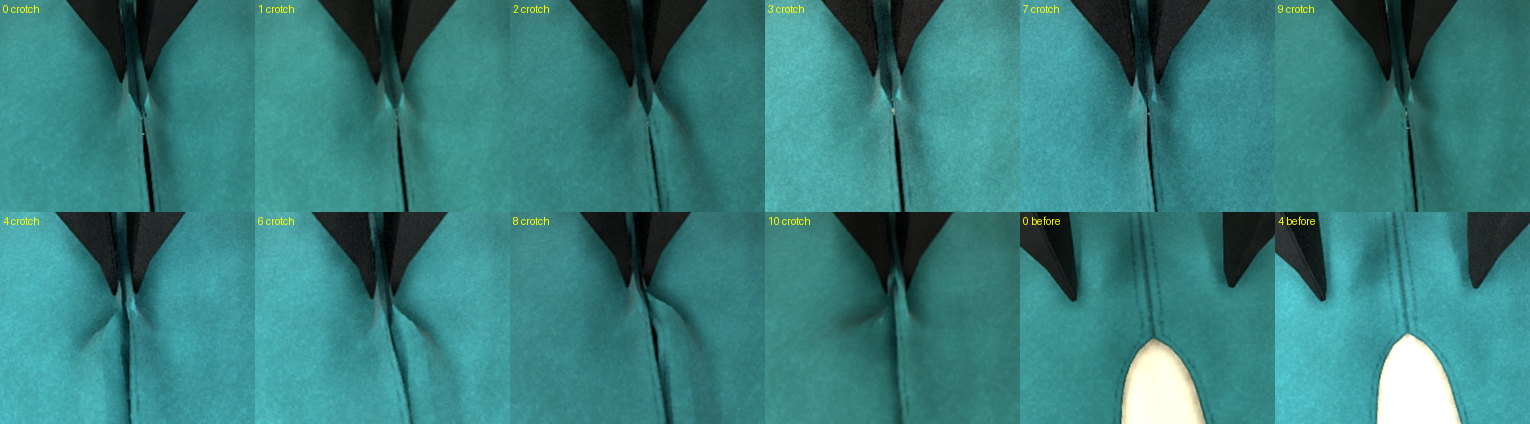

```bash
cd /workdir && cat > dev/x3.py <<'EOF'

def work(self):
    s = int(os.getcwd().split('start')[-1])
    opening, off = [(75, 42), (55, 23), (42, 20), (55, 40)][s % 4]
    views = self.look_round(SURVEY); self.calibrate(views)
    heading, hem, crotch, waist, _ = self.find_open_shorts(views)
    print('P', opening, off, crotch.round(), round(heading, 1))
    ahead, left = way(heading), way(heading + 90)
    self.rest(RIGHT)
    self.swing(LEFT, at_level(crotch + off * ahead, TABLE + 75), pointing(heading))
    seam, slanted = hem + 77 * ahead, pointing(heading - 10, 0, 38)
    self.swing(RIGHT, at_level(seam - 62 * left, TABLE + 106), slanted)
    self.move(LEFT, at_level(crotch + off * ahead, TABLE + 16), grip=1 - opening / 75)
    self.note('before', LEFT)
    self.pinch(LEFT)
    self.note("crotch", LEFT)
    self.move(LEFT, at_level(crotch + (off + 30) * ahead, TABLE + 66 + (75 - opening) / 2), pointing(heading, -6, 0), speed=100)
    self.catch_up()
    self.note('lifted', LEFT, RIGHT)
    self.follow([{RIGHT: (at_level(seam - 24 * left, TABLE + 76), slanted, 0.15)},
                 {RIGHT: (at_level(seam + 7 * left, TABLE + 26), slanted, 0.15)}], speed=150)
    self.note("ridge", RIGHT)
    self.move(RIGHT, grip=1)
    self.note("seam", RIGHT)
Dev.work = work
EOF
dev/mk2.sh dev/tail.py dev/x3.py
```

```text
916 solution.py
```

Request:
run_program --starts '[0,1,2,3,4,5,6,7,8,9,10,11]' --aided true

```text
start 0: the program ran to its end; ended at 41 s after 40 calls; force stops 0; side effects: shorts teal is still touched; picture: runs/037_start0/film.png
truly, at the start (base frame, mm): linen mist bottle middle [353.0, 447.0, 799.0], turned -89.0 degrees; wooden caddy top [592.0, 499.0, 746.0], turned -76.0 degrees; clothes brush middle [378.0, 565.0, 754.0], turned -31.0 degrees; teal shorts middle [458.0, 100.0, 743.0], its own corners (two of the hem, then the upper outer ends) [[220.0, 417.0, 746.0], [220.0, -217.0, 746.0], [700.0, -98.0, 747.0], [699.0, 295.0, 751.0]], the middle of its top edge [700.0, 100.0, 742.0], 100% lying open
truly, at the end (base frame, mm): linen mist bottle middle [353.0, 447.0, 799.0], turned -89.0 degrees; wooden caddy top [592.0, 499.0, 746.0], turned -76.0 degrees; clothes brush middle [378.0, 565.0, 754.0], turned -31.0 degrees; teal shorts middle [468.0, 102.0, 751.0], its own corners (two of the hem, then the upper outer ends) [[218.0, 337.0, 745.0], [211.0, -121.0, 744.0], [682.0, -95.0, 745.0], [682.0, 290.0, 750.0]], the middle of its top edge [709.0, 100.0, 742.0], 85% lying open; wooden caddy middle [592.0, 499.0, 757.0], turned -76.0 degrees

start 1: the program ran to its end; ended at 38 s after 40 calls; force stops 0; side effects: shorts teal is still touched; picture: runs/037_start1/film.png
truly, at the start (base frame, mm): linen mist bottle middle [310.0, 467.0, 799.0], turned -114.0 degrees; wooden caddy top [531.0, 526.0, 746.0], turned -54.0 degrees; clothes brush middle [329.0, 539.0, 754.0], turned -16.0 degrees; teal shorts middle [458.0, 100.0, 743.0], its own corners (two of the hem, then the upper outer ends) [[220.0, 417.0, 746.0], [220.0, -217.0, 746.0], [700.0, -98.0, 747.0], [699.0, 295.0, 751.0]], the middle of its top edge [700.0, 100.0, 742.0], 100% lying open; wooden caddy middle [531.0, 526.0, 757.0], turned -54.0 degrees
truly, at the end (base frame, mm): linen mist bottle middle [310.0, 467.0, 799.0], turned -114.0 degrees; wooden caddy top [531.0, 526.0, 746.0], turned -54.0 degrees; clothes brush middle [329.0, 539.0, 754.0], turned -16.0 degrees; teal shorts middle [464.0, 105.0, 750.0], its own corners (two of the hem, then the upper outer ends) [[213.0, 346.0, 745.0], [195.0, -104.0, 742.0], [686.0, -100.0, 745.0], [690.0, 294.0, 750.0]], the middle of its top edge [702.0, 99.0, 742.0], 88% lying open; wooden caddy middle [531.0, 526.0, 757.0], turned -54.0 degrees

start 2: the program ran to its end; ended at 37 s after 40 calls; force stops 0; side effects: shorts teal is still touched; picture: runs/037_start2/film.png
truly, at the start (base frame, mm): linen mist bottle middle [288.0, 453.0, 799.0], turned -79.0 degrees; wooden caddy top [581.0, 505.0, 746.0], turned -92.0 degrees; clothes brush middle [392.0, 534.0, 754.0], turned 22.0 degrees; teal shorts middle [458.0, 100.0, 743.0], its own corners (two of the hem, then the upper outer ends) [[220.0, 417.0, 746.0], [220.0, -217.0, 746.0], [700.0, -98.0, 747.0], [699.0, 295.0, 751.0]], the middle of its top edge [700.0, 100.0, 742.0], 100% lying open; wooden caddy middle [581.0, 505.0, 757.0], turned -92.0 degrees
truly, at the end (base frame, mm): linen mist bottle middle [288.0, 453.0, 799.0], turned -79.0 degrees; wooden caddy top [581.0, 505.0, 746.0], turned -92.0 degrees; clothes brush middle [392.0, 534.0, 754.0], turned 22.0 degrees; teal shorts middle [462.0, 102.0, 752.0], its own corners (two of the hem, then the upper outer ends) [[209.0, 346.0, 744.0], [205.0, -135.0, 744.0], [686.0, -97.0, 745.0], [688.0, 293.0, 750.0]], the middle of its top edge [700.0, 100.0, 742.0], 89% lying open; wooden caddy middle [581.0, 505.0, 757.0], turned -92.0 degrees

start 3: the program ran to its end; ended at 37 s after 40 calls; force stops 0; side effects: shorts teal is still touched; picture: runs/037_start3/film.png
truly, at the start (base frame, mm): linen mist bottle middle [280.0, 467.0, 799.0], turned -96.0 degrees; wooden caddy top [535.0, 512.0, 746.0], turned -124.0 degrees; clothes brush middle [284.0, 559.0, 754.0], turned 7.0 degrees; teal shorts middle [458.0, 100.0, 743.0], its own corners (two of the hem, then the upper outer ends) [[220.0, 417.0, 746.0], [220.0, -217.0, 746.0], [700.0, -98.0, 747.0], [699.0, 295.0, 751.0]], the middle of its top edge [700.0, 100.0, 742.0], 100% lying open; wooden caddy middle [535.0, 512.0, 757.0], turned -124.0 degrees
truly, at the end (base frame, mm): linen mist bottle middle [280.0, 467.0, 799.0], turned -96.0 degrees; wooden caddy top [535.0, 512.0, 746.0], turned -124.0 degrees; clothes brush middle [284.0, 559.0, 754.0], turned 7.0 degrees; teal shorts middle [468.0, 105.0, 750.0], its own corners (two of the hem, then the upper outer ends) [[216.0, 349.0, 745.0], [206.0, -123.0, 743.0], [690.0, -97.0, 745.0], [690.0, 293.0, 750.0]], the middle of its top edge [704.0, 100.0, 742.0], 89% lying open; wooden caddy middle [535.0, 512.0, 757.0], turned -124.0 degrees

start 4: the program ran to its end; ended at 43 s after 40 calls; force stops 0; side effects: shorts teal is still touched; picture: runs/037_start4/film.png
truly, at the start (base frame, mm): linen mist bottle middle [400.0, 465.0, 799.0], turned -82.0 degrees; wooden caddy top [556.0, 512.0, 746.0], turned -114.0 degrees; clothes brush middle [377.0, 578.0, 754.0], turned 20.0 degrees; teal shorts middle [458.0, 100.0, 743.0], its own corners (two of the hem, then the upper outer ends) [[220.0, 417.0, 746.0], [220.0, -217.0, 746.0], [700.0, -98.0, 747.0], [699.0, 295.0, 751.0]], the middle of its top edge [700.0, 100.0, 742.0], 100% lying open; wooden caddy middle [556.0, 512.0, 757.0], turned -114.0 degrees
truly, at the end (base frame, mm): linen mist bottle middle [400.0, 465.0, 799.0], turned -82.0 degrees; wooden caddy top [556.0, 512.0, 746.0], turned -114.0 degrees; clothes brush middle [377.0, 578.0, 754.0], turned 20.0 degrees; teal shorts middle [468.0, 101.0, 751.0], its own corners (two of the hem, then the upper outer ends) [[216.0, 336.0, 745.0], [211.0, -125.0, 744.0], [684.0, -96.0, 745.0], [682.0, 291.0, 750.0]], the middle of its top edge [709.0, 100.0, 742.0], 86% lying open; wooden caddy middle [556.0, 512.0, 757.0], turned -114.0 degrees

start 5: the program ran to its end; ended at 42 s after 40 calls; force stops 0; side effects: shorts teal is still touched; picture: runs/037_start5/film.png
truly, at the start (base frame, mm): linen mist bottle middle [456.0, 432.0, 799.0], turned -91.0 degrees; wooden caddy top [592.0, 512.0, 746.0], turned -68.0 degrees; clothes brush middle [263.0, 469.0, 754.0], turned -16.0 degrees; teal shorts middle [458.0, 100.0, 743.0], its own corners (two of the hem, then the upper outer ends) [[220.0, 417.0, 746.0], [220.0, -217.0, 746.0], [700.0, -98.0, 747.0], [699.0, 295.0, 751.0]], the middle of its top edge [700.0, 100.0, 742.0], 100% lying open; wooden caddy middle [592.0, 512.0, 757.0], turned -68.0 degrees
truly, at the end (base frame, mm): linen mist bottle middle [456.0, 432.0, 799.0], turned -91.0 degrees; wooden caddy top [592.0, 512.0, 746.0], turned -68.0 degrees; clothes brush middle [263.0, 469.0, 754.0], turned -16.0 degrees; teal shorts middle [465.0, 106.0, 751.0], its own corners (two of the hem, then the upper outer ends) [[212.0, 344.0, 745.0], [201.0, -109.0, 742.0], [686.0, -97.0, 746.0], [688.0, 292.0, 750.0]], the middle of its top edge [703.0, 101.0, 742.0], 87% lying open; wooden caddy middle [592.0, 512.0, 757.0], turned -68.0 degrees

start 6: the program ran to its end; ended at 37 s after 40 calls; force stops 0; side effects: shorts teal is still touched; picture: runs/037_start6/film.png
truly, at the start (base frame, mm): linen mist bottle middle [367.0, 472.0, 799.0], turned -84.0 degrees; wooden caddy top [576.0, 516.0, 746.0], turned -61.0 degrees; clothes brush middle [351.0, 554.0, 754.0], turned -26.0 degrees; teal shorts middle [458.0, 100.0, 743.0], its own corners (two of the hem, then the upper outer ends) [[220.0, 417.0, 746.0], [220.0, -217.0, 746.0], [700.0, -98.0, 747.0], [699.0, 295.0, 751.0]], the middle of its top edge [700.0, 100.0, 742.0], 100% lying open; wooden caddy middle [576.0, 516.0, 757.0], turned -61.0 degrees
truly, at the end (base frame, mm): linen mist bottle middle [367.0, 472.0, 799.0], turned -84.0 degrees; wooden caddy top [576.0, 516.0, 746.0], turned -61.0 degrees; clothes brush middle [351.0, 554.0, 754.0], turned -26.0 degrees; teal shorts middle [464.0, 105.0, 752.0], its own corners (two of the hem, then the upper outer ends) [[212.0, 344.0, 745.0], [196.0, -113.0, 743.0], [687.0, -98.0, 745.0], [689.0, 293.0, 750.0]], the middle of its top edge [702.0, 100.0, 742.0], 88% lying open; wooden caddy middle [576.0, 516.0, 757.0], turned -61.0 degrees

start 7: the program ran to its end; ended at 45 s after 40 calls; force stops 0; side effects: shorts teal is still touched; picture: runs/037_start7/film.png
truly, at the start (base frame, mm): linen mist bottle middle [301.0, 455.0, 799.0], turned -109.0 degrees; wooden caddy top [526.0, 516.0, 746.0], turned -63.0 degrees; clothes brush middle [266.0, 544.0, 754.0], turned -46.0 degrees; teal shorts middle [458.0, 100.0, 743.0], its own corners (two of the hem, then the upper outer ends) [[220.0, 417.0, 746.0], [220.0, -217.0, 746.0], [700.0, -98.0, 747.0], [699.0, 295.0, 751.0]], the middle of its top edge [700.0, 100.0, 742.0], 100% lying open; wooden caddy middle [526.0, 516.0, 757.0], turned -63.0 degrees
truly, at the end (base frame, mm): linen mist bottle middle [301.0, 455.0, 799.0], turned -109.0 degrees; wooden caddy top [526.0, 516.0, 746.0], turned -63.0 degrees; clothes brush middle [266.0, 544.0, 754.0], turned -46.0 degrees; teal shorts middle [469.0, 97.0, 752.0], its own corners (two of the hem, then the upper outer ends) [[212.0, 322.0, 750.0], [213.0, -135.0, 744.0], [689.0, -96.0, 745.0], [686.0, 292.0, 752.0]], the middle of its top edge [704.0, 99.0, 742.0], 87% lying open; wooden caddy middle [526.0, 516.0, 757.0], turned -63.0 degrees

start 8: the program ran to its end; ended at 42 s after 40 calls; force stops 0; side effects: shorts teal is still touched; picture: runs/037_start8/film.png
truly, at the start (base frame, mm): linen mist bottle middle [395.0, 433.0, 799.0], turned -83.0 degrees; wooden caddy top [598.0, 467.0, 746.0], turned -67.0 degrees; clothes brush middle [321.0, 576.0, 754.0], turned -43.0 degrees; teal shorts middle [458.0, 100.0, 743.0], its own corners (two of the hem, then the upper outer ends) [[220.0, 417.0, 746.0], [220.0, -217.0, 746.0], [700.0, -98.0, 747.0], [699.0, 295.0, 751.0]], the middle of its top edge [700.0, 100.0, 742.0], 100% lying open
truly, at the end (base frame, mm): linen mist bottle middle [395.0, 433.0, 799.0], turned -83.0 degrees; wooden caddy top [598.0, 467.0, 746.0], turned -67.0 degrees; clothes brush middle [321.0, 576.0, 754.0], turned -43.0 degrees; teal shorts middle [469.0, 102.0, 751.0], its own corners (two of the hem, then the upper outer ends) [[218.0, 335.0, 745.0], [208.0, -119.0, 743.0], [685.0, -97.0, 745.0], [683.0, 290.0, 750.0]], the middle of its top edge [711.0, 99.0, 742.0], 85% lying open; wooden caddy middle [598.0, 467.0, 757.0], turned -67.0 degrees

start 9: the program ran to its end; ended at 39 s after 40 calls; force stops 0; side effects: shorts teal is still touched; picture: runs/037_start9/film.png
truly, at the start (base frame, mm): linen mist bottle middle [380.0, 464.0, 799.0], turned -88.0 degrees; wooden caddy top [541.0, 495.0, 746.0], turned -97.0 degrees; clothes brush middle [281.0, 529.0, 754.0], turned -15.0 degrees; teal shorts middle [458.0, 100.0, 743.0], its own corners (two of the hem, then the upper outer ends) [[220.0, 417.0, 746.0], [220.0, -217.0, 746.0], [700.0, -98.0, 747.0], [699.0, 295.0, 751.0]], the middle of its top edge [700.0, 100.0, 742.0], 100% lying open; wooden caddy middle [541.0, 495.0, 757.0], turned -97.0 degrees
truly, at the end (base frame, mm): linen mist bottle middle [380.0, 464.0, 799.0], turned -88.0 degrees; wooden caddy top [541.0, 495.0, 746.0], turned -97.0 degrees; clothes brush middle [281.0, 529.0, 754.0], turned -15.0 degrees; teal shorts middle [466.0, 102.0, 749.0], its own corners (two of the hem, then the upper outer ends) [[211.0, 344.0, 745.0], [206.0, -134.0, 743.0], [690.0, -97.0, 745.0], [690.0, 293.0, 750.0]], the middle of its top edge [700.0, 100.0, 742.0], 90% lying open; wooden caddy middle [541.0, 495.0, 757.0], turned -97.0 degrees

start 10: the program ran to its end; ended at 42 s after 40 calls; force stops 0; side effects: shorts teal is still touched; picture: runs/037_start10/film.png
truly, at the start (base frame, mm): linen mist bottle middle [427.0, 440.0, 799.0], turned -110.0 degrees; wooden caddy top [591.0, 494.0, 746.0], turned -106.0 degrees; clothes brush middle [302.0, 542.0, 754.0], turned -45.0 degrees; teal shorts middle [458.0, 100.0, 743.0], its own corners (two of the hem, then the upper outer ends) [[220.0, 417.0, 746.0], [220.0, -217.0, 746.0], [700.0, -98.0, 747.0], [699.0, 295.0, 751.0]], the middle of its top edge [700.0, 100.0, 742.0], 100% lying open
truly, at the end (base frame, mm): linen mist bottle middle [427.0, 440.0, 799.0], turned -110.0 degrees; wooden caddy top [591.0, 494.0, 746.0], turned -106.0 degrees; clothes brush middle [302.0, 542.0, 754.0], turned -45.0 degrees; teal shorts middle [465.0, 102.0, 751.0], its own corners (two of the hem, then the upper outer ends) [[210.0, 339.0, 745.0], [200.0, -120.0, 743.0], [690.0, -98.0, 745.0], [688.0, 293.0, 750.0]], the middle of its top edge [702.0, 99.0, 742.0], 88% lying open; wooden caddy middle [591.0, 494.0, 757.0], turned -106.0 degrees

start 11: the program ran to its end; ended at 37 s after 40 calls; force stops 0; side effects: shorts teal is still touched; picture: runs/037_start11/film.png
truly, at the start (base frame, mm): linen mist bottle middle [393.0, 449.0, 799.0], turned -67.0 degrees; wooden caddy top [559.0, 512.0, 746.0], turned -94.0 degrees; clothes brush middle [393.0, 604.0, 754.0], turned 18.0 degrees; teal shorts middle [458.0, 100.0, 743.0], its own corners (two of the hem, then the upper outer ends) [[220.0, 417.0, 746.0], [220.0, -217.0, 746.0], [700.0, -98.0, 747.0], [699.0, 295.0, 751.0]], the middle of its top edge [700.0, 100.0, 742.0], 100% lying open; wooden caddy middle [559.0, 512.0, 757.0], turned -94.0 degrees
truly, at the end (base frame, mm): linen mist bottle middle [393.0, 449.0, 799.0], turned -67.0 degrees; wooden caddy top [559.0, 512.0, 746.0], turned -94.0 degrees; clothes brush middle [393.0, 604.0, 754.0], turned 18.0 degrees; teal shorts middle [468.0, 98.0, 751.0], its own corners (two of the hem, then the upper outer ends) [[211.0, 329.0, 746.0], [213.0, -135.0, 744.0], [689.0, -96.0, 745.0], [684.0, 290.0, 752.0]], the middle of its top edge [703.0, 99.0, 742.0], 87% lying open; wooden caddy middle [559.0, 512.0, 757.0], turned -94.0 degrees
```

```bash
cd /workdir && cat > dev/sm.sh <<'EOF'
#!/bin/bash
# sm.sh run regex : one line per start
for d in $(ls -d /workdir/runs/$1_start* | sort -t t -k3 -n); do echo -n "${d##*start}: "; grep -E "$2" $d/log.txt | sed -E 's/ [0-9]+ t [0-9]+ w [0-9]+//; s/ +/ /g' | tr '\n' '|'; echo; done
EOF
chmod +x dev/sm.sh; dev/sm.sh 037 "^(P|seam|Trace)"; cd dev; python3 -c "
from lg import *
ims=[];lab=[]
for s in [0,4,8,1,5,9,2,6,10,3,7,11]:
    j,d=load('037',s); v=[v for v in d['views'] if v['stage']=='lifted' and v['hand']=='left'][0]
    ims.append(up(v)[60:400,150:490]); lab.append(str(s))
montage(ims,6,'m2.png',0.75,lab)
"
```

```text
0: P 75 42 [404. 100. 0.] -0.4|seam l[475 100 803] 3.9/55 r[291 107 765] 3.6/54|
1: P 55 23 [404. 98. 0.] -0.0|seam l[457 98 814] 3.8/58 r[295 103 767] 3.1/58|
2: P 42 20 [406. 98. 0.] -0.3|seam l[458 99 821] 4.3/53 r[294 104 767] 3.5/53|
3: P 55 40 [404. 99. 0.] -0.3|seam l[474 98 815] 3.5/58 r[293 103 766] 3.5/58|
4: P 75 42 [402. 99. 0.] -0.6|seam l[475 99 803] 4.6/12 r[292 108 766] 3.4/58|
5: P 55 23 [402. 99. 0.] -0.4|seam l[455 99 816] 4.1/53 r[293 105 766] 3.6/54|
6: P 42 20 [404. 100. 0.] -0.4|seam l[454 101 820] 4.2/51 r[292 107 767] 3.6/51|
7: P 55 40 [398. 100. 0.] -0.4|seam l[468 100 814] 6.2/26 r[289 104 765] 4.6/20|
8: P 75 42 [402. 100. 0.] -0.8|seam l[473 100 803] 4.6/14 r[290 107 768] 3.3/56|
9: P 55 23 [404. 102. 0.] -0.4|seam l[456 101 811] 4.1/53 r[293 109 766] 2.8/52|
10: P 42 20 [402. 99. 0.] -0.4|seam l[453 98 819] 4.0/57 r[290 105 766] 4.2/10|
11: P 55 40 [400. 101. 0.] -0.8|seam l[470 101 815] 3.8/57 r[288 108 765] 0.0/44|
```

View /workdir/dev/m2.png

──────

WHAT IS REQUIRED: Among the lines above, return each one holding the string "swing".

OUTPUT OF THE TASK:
    self.swing(LEFT, at_level(crotch + off * ahead, TABLE + 75), pointing(heading))
    self.swing(RIGHT, at_level(seam - 62 * left, TABLE + 106), slanted)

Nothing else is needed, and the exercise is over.